When built, the technology will, for the first time, be able to assess radiation – particularly neutron and gamma-ray fields – under water to check the safety and stability of material within submerged areas of nuclear sites.
The technology could also be used to speed up the removal of nuclear waste from decaying storage ponds at the Sellafield Reprocessing facility in Cumbria – shortening decommissioning programmes and potentially delivering significant savings for taxpayers.
Led by engineers at Lancaster University, and involving colleagues at the University of Manchester, Hybrid Instruments Ltd. as well as Japanese partners, the international research project, which is funded by the Engineering and Physical Sciences Research Council, will develop a remote-controlled vehicle that can go into these harsh submerged environments to assess radiation levels.
When Fukushima was hit by huge Tsunami waves in the wake of the most powerful earthquake ever to hit Japan, the cores of three of the six reactors were damaged and had to be flooded by sea water to keep them cool to prevent more extensive damage.
Nuclear fuel debris needs to be removed to enable safe decommissioning of the reactors; however it is not known how much there is, its condition and the likelihood of accidental reactions being triggered. New detection instruments developed through the project will help identify nuclear fuel and help operators to deal with it safely.
Malcolm Joyce, Professor of Nuclear Engineering at Lancaster University and lead author of the research, said: “A key task is the removal of the nuclear fuel from the reactors. Once this is removed and stored safely elsewhere, radiation levels fall significantly making the plant much more safer, and cheaper, to decommission.

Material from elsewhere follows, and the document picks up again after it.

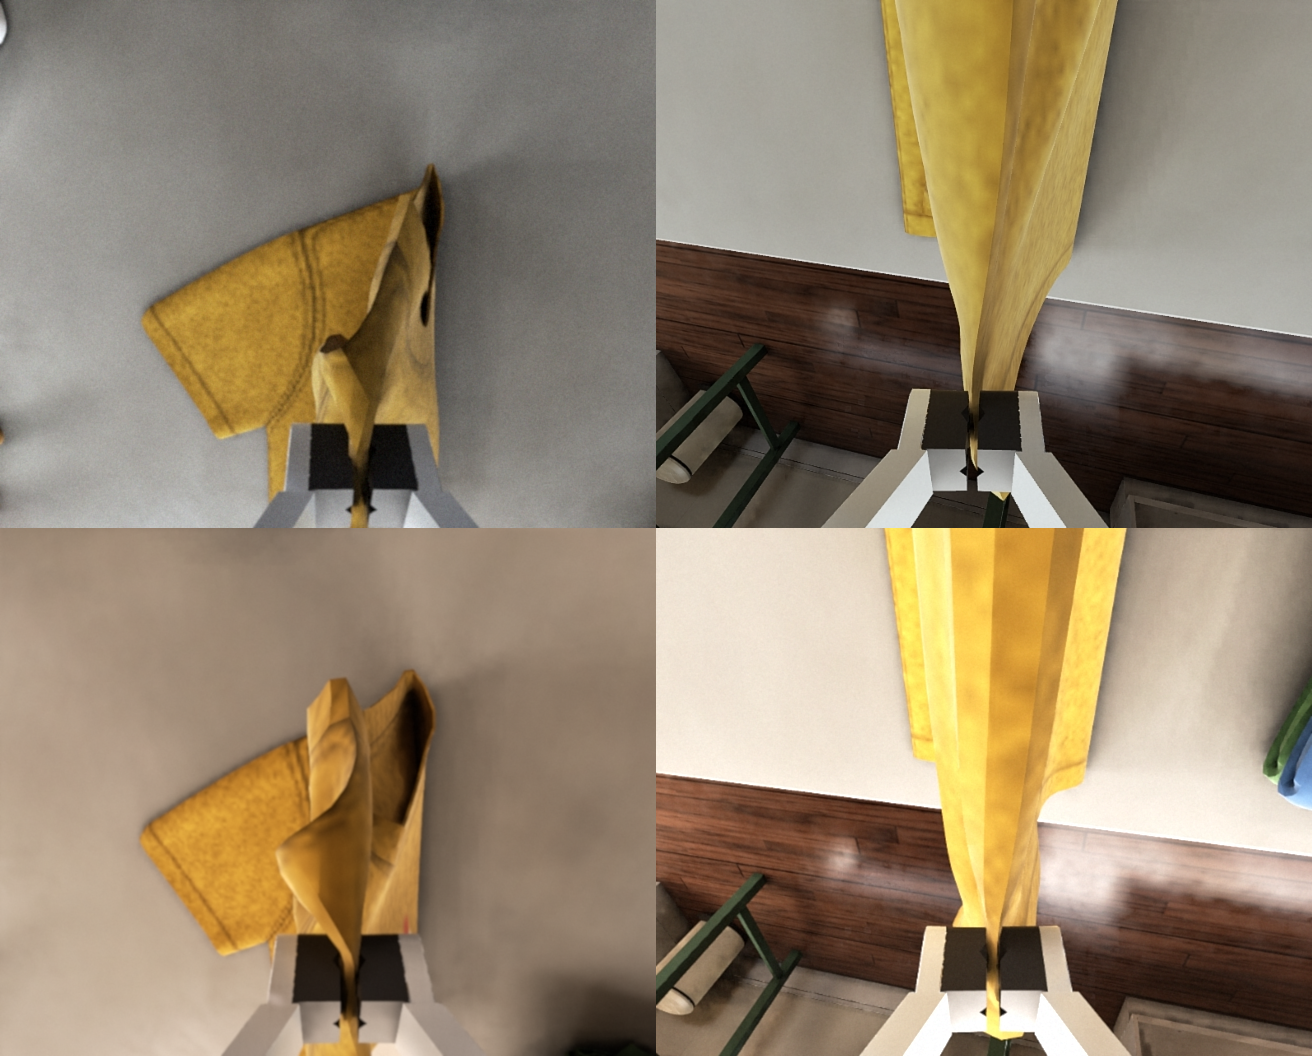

“Our research will focus on developing a remote-operated submersible vehicle with detection instruments that will be able to identify the radioactive sources. This capability does not currently exist and it would enable clean-up of the stricken Fukushima reactors to continue.”
Engineers at Lancaster University have expertise in radiation detection technology and experts at the University of Manchester will concentrate of developing the remote-operated vehicle.
Barry Lennox, Professor of Applied Control at the University of Manchester said: “A key challenge with the remote-operated vehicle will be to design it so that it can fit through the small access ports typically available in nuclear facilities. These ports can be less than 100 mm in diameter, which will create significant challenges.
This two and a half-year international research project also involves Japanese partners, including the Japan Atomic Energy Agency, the National Maritime Research Institute of Japan and the Nagaoka University of Technology.
There is potential for the resulting technology to also be used by the oil and gas sector for assessment of naturally-occurring radioactive material in offshore fields.
Professor Philip Nelson, Chief Executive of the Engineering and Physical Sciences Research Council, said: “The disaster at Fukushima has created massive challenges for Japan, the safe removal of the fuel rods from the site is just one, but it is a critical step in decommissioning the plant and its material. This EPSRC-funded research will provide the authorities with the tools to assess the site and prepare for removal. EPSRC is proud to be assisting this international project.”
Researchers on the project include Professor Malcolm Joyce and Dr James Taylor from Lancaster University, and Professor Barry Lennox and Dr Simon Watson from the University of Manchester.